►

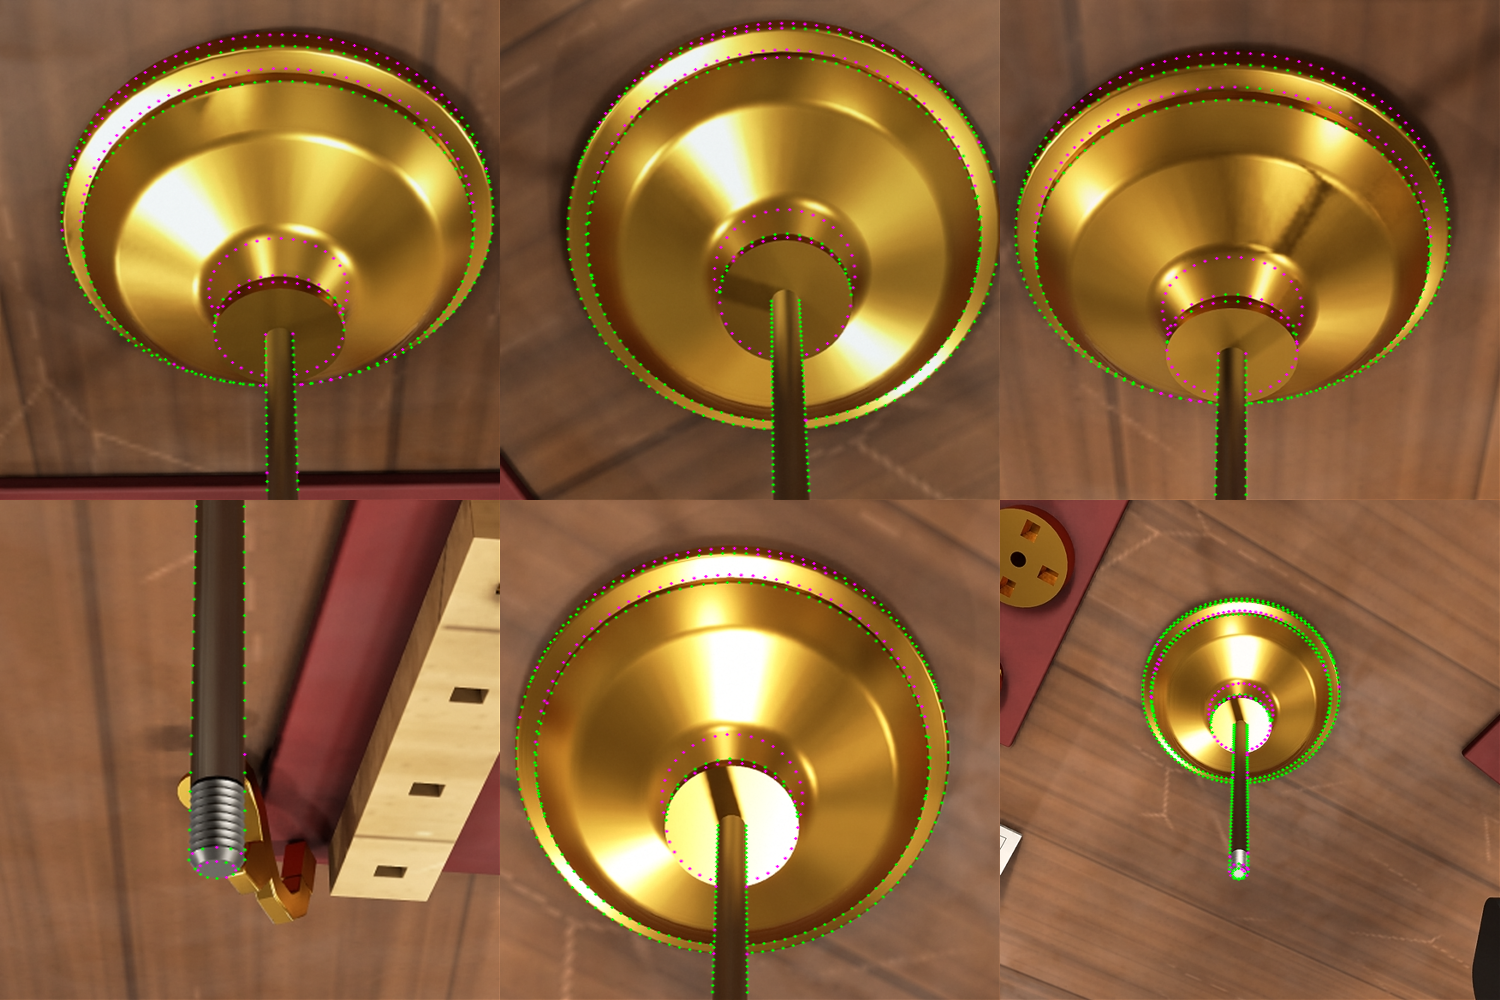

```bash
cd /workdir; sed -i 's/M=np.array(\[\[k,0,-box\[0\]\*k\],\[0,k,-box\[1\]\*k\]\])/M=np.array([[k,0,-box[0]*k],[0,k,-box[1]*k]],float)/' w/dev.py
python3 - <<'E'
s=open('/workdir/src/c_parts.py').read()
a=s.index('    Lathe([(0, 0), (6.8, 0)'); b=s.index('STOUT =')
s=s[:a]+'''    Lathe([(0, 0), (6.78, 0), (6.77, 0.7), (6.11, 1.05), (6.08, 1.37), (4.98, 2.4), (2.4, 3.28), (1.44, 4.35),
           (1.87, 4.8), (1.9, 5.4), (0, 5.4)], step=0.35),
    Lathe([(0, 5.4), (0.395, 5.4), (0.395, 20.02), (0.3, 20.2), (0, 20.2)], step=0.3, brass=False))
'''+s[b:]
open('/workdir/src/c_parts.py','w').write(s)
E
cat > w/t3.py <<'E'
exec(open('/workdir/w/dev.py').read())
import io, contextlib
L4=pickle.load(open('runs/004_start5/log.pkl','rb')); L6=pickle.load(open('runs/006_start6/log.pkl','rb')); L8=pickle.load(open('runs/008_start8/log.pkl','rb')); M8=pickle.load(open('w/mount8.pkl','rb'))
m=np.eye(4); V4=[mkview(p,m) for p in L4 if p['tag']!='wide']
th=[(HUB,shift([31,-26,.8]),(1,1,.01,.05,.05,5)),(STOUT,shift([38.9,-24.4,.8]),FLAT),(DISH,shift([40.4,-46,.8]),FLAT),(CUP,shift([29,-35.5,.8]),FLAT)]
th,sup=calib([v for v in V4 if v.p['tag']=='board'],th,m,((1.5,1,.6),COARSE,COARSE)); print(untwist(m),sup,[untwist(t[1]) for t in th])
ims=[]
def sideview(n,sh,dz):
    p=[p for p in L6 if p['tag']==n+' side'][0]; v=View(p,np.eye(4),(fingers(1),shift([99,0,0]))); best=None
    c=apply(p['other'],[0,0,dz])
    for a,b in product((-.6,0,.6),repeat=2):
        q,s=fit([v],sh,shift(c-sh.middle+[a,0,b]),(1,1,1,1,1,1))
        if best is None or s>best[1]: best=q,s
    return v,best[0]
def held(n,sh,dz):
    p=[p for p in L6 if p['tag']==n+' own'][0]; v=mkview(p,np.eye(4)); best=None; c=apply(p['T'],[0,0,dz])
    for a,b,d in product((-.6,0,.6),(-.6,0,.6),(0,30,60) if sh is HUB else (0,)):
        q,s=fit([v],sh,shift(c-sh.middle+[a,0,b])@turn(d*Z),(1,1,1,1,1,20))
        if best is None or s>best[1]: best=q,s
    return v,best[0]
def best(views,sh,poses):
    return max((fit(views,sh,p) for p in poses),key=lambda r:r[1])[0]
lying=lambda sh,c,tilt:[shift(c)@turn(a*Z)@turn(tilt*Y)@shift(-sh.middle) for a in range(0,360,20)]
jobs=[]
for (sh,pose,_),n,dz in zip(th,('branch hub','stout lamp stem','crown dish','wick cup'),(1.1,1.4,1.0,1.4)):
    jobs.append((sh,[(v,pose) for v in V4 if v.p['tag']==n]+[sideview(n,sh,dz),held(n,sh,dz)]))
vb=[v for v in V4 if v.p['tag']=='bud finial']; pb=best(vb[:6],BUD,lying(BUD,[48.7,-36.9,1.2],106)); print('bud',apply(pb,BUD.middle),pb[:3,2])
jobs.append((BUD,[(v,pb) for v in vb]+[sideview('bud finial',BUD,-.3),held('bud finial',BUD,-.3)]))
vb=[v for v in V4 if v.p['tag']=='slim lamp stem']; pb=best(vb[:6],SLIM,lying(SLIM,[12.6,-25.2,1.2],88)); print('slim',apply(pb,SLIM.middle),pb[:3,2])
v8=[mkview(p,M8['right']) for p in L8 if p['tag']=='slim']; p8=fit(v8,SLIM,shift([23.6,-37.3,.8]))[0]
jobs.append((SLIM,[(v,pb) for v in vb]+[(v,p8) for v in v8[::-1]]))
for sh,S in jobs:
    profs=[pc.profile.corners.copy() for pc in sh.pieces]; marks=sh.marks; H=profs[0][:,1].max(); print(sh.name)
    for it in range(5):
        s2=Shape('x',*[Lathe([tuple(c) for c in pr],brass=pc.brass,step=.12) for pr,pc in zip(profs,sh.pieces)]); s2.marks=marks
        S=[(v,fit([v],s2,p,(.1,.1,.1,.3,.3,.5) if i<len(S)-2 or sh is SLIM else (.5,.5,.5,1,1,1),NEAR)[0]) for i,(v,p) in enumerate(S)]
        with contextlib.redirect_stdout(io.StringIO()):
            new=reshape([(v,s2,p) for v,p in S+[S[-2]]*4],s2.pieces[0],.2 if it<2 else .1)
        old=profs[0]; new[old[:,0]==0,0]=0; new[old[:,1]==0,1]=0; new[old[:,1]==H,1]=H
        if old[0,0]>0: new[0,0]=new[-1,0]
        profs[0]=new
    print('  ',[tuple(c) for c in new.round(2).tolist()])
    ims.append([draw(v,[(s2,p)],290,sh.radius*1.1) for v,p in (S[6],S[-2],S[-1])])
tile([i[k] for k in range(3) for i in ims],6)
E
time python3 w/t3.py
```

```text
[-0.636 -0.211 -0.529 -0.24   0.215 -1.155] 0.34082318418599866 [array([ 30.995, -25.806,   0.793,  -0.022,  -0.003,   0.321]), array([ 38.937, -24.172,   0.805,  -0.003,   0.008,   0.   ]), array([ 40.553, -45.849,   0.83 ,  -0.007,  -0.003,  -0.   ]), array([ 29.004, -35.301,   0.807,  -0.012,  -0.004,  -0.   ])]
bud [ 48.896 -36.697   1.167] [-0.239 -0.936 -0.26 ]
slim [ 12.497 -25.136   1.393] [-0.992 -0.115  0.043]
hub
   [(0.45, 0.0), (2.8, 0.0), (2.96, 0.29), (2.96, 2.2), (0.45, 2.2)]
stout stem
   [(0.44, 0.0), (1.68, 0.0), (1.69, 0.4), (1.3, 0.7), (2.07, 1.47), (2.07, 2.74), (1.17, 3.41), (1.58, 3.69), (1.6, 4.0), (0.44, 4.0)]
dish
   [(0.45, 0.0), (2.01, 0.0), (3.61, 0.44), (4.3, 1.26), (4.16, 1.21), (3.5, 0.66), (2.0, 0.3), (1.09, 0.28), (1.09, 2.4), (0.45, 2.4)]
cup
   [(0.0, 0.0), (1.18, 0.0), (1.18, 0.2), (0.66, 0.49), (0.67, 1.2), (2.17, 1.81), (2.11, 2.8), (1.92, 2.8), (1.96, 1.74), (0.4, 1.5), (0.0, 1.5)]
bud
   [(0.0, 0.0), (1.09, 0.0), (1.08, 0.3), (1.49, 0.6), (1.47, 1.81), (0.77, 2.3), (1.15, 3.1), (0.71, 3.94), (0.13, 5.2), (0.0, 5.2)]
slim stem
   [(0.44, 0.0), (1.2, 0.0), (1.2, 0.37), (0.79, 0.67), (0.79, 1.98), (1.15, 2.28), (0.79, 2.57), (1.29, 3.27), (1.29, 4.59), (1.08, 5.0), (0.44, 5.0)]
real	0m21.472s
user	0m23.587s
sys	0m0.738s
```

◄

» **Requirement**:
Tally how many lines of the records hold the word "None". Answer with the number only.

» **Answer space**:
4